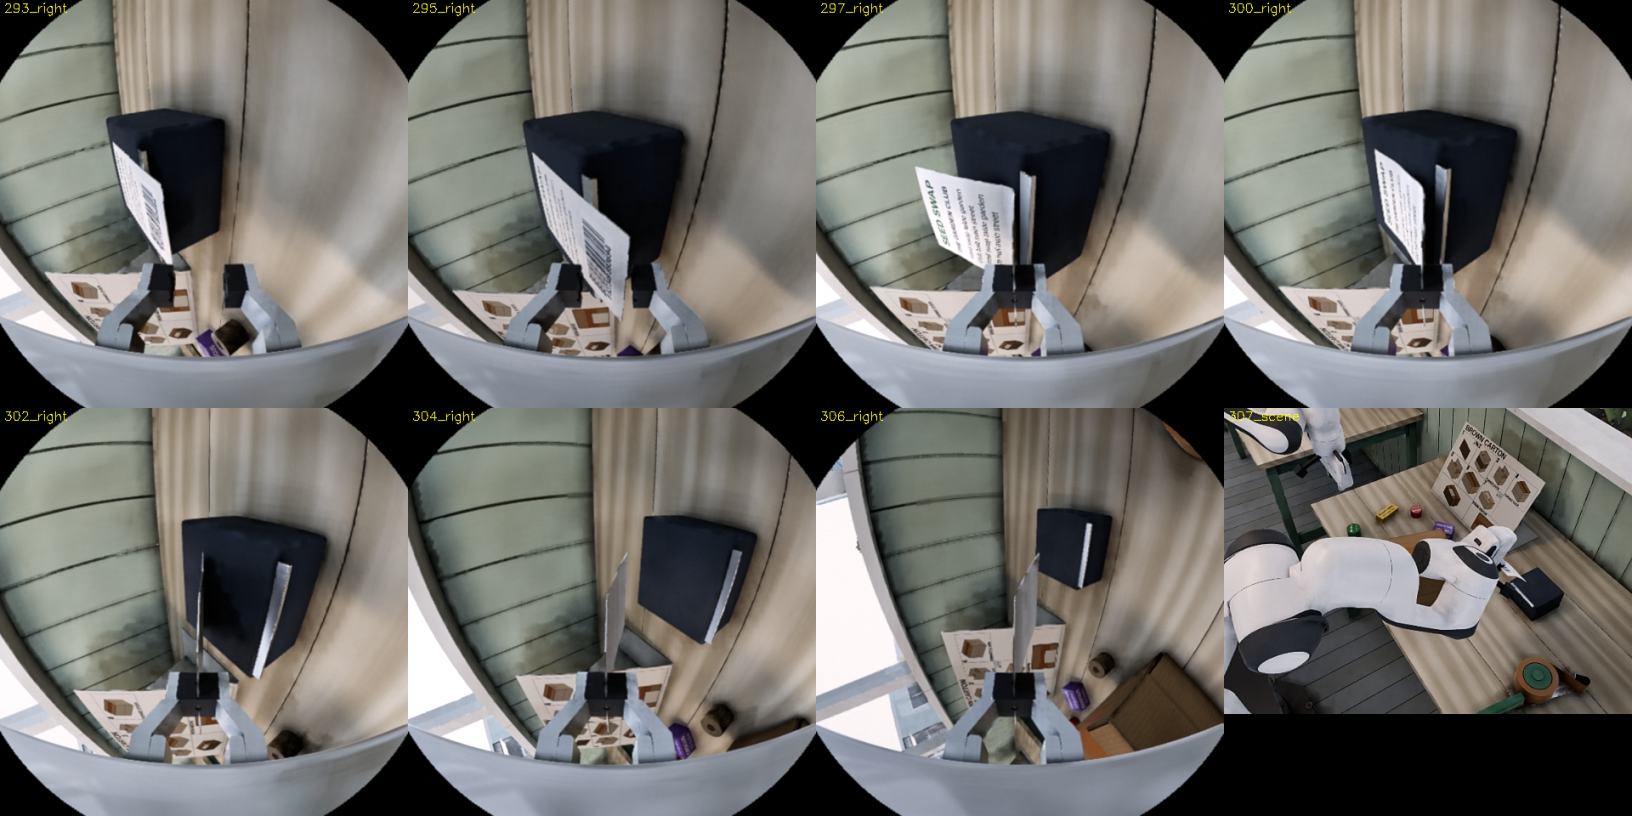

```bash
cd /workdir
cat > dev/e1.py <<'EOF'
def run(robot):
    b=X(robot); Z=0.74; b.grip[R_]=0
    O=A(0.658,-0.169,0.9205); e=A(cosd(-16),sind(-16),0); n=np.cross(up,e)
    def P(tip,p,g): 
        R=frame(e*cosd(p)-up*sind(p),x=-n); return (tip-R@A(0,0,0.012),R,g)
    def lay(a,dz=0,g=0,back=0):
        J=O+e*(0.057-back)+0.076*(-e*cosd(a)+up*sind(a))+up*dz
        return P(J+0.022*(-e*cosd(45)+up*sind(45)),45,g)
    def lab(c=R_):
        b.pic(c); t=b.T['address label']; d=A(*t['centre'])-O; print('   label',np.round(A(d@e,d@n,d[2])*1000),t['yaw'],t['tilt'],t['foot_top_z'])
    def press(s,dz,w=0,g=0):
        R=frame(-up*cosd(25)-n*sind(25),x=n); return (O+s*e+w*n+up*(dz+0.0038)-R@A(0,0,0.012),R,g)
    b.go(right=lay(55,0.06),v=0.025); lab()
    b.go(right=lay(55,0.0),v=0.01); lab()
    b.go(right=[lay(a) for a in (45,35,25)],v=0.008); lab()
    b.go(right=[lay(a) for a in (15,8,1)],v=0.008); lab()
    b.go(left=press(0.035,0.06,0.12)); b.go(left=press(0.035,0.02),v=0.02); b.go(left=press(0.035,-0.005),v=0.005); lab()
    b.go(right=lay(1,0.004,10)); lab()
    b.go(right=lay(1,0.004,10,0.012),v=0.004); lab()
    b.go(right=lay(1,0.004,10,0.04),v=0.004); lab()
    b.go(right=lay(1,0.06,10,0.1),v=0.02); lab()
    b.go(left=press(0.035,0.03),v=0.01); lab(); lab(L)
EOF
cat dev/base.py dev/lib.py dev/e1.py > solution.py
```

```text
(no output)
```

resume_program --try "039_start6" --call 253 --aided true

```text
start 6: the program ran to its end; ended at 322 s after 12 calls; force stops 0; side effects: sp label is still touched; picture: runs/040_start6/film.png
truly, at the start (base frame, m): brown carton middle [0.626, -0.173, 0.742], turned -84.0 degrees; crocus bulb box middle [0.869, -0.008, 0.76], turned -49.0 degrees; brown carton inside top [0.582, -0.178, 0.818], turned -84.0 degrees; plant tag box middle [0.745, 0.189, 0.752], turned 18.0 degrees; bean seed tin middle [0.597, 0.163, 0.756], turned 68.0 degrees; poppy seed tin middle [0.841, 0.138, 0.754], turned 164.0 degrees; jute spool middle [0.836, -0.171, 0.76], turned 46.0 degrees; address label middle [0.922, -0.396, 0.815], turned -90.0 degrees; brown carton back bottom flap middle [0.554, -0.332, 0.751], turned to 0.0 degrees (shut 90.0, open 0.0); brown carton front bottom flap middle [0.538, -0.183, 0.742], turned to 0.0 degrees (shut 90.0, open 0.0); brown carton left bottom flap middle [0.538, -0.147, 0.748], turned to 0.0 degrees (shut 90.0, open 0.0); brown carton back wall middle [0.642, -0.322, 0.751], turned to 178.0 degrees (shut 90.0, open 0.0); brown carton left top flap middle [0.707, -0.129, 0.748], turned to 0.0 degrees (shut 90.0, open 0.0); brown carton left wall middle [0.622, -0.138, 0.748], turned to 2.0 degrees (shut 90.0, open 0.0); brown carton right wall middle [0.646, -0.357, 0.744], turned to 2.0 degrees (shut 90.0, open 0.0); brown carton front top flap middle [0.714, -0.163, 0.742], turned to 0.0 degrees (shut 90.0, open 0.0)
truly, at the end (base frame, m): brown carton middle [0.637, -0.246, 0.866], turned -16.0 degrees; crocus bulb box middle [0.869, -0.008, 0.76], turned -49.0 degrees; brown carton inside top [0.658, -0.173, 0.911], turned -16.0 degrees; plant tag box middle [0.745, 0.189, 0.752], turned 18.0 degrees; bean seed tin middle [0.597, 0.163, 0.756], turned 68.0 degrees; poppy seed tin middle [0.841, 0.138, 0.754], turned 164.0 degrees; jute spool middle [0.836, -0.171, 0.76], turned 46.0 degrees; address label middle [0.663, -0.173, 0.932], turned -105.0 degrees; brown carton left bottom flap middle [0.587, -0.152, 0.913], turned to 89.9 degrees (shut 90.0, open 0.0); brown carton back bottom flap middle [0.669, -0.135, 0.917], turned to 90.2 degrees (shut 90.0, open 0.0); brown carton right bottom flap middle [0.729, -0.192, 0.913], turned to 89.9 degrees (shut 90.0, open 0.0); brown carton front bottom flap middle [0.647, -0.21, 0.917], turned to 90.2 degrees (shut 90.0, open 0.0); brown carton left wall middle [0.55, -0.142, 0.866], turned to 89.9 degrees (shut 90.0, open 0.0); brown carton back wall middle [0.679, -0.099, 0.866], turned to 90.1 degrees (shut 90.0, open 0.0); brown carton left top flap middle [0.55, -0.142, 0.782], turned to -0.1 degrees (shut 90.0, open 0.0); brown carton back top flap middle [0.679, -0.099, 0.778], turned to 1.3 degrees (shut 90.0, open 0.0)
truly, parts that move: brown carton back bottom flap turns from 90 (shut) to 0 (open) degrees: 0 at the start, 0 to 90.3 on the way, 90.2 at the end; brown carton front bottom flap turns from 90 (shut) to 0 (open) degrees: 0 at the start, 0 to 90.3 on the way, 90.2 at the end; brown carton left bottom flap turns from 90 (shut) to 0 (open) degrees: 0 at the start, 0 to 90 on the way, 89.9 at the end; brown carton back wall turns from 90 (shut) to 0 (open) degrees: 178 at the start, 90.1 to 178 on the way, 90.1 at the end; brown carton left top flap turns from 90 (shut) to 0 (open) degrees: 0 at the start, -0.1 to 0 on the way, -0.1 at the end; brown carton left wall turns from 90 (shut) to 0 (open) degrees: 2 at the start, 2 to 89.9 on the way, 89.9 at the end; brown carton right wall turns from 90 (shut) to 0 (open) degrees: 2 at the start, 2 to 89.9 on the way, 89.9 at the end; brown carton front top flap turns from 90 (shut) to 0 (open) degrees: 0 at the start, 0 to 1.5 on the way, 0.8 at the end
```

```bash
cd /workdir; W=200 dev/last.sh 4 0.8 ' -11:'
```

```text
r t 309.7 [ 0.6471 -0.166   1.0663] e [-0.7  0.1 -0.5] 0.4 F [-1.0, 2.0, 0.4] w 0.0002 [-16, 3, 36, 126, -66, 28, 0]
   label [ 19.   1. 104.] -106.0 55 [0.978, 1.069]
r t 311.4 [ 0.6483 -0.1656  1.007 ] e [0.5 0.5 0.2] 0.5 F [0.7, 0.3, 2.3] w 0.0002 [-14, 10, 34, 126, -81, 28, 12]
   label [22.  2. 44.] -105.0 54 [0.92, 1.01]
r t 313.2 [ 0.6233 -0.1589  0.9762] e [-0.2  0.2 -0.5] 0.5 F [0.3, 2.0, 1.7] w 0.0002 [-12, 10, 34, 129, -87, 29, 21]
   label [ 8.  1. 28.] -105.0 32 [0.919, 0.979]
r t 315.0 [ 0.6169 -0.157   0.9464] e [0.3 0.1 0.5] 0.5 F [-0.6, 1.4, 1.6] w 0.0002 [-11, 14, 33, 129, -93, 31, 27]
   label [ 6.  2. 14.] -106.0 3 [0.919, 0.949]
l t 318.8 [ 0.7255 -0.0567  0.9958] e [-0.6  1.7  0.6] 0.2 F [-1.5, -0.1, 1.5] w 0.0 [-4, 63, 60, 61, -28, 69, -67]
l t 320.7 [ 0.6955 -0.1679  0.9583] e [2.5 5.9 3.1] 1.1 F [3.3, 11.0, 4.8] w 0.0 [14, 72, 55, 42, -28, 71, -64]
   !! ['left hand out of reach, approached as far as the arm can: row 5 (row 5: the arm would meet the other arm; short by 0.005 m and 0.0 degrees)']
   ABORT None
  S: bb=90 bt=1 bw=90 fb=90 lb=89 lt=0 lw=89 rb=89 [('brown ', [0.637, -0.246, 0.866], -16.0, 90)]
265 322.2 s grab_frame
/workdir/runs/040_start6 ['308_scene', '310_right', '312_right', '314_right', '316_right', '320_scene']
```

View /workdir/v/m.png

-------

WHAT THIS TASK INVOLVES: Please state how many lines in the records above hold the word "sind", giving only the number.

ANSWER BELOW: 5